Взрослый человек может научиться у ребенка многим вещам, так как маленькие дети чисты и Великий Дух может показать им многие вещи, которые не видны взрослым.
Родители, услышав, как их ребенок говорит о прошлых жизнях, не могут не принять идею реинкарнаций.
Некоторым это доставляет неприятные переживания, так как слова ребенка противоречат их религиозным убеждениям, другие же, напротив, радуются, так как это является подтверждением того, о чем они давно подозревали. Но для всех родителей, с которыми мне приходилось говорить, сила детских воспоминаний брала верх над любой религиозной доктриной, которой их учили. Их внезапное понимание реинкарнаций как практической реальности расширило их старые представления о том, что возможно в жизни и во Вселенной. Все они отмечали то, что их убеждения изменились в корне после того, как их маленькие дети бесхитростно заговорили о своих переживаниях в глубоком прошлом.
Лайза признает, что именно ее дочь, Кортни, вывела ее из духовного неведения и заставила пересмотреть старую систему убеждений.
Я никогда не верила в реинкарнации до того, как Кортни не начала говорить мне об этих вещах Я выросла в семье, где исповедовалось лютеранство в стиле штата Миссури – только геена огненная и муки вечные, а каждое слово в Библии было неоспоримым. Мое детство прошло в строго религиозной среде.
Но Кортни произвела революцию во всей нашей семье. Во всем этом есть что-то очень реальное, хотя я еще не до конца разобралась. Мне казалось, что я смогу обдумать подобные вопросы, развалясь в кресле-качалке, когда мне будет за шестьдесят, и никак не ожидала того, что многие ответы мне подскажет двухлетний ребенок.
Иногда я чувствую себя словно отрезанный ломоть и не хочу заходить слишком далеко, боясь потерять дорогу назад. А Кортни тянет меня вперед. Это смешно, однако я стала получать удовольствие. Все произошло очень неожиданно. Я думала, что это должно случиться позже... она сделала так, что именно сейчас это стало необходимо.
Мэри Флеминг, мать детей-художников, рассказывает о том, как их заявления помогли ей расширить свой кругозор:
Чувствуешь себя как-то не по себе, когда маленькие дети начинают толковать о жизни и смерти, о реинкарнациях и Боге. Но это исходило от моих собственных детей, и я не могла отмести это в сторону. Я должна была произвести переоценку своих представлений и взглядов на жизнь и на
Мои родители довольно ревностные католики, и я не знаю, что Церковь может сказать об этих идеях. Но я должна верить своим собственным детям, когда они говорят такие вещи.

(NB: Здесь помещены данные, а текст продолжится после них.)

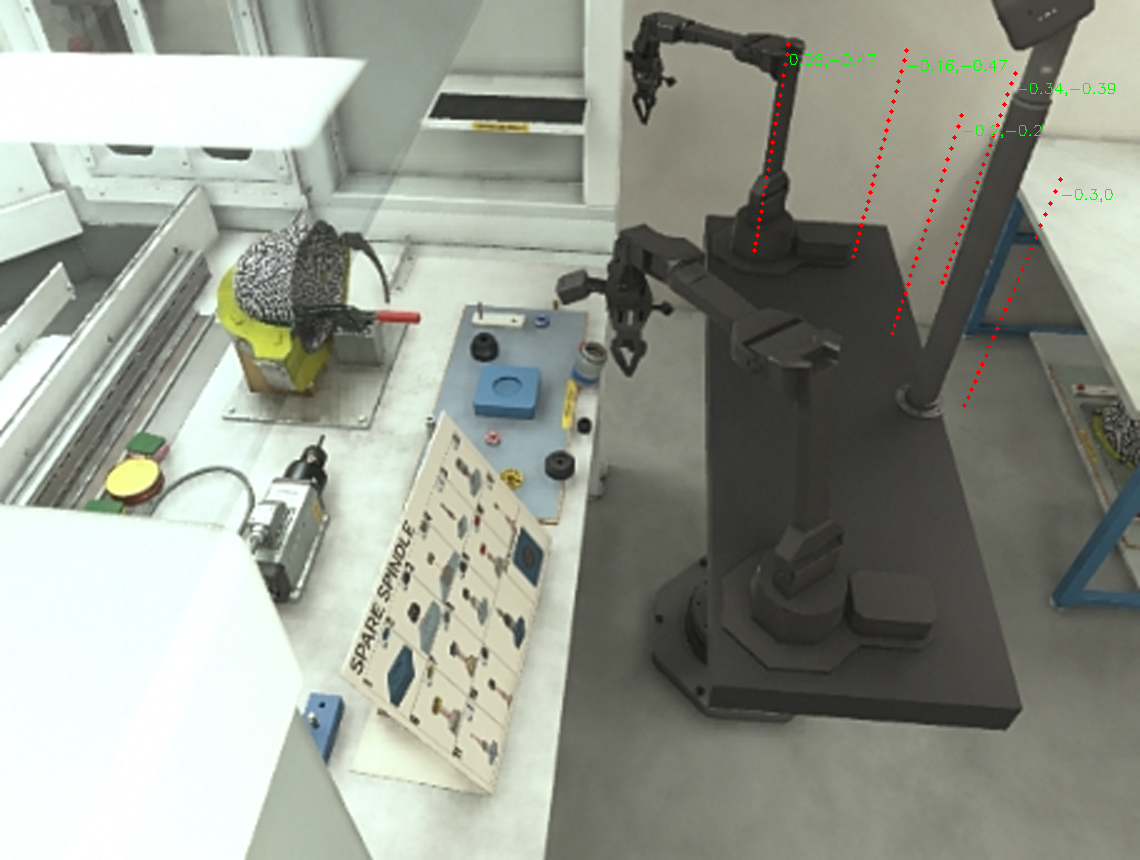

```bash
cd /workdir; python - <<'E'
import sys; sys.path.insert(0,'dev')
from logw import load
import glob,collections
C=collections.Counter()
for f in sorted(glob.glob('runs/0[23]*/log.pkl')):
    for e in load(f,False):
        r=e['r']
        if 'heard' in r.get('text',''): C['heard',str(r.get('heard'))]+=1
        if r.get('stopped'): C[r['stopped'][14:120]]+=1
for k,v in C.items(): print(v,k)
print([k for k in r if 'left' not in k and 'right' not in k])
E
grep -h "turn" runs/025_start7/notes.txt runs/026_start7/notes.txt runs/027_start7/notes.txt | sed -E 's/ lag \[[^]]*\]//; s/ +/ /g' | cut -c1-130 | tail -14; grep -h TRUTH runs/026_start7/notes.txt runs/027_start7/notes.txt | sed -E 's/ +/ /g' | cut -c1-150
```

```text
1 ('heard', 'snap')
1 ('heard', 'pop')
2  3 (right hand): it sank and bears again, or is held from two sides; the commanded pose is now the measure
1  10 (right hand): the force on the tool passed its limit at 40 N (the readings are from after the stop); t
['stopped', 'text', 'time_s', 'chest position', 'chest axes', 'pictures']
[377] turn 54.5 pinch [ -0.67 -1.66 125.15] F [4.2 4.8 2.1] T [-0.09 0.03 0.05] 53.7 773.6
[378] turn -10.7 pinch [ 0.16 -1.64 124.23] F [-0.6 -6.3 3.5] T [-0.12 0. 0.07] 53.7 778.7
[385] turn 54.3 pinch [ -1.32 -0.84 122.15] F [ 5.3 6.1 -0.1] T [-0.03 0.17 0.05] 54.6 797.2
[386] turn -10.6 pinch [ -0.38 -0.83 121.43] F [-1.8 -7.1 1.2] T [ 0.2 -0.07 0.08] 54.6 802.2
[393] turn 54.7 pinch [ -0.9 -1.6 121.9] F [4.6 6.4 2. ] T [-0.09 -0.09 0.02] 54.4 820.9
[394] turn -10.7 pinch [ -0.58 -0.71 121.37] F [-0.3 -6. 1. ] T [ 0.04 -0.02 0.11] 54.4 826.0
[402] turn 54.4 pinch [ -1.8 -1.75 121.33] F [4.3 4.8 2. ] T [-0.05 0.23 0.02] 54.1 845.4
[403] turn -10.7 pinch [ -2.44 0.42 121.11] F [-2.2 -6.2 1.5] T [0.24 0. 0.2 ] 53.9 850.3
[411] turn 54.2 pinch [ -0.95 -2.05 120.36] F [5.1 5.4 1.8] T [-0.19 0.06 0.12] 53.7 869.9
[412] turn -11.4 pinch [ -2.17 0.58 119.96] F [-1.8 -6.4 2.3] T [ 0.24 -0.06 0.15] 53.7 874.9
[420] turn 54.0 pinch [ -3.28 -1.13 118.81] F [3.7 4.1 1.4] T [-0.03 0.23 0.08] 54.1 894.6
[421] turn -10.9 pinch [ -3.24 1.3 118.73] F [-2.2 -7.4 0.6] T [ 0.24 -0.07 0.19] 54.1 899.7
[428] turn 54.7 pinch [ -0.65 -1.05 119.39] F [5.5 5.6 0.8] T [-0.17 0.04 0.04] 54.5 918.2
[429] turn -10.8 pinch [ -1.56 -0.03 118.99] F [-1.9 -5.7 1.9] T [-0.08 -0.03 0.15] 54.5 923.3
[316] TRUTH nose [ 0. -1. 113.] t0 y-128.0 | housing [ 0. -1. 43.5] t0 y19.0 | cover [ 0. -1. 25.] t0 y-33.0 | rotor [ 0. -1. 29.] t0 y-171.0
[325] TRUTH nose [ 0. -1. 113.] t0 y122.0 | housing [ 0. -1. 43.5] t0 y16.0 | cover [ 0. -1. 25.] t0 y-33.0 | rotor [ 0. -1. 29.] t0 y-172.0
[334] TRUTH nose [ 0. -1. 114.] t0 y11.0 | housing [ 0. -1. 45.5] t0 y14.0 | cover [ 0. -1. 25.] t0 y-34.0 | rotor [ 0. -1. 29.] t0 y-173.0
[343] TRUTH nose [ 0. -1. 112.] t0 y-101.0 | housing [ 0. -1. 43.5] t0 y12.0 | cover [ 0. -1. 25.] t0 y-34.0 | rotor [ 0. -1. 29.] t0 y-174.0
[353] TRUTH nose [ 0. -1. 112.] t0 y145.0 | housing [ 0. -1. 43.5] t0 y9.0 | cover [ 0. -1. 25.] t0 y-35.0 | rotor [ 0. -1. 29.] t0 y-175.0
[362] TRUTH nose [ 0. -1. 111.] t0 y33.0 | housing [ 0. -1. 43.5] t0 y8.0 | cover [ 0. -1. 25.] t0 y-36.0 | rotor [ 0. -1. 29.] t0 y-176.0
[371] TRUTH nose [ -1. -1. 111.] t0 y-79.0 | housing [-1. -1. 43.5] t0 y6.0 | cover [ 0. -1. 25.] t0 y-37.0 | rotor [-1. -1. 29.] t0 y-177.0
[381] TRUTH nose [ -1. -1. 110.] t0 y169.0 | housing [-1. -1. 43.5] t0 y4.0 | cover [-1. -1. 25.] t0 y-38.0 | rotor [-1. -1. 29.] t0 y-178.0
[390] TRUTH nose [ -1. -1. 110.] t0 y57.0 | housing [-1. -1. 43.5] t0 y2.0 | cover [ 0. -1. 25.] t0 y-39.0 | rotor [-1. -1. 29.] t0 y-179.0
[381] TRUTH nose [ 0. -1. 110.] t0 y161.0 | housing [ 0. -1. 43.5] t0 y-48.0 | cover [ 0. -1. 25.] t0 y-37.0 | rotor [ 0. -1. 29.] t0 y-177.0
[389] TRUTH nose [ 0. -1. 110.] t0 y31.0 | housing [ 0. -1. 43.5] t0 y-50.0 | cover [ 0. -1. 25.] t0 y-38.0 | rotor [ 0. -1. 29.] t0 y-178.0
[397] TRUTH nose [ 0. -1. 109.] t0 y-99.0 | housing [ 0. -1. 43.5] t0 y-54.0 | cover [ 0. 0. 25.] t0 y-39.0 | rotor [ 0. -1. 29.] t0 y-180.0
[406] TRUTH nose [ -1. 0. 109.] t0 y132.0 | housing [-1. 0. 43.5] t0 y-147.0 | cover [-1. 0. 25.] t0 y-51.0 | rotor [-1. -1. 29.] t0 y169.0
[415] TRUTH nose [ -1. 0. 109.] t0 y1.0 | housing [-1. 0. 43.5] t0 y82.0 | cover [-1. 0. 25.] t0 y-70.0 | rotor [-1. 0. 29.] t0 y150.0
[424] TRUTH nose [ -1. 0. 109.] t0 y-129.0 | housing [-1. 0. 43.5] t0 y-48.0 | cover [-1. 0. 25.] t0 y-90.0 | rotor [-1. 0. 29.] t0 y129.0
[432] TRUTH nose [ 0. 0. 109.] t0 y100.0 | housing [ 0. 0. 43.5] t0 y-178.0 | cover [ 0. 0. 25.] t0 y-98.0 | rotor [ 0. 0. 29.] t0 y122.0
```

Правда, заключенная в словах детей, инициирует цепную реакцию нового понимания. Понимания не только жизни и смерти, но и того незримого духовного мира, который движется вокруг и сквозь нас. Когда дети так невинно начинают говорить о смерти и возрождении – о тех тайнах, которые, как мы считаем, стоят выше их понимания, – мы чувствуем, что все это правда, так как она пульсирует сквозь наши тела. Когда истина доходит до нас через наших детей, что-то начинает шевелиться внутри нас. Мы пробуждаемся для иной реальности, начинаем замечать вещи, на которые никогда не смотрели раньше.
Это подобно тому, когда вдруг бросаешь взгляд на паутину, на которой дрожит роса в тот момент, когда солнце освещает ее под нужным углом. Мы сразу же начинаем видеть сложную сеть, объединяющую всех людей мира и все события нашей жизни. Мы начинаем понимать, что ничто не происходит случайно, совпадения обретают смысл. На мгновение нам удается различить тот пунктирный рисунок, в котором соединены все вещи наружного и внутреннего миров. Но мы могли бы оставить все это без внимания, если бы маленький ребенок не потянул нас за рукав и указал рукой на паутину.
Пат Кэрролл, мать Билли, так описывает эту перемену восприятия:
Мой опыт с Билли помог расширить мои горизонты. Сейчас я воспринимаю все вещи по-другому. Я была просто очень поверхностным человеком раньше. Воспоминание Билли помогло мне начать думать. Я чувствую, как стало расширяться мое мышление – никакая идея не кажется мне сейчас невозможной. Раньше я просто была закрыта для всех возможностей, которые предлагала мне жизнь.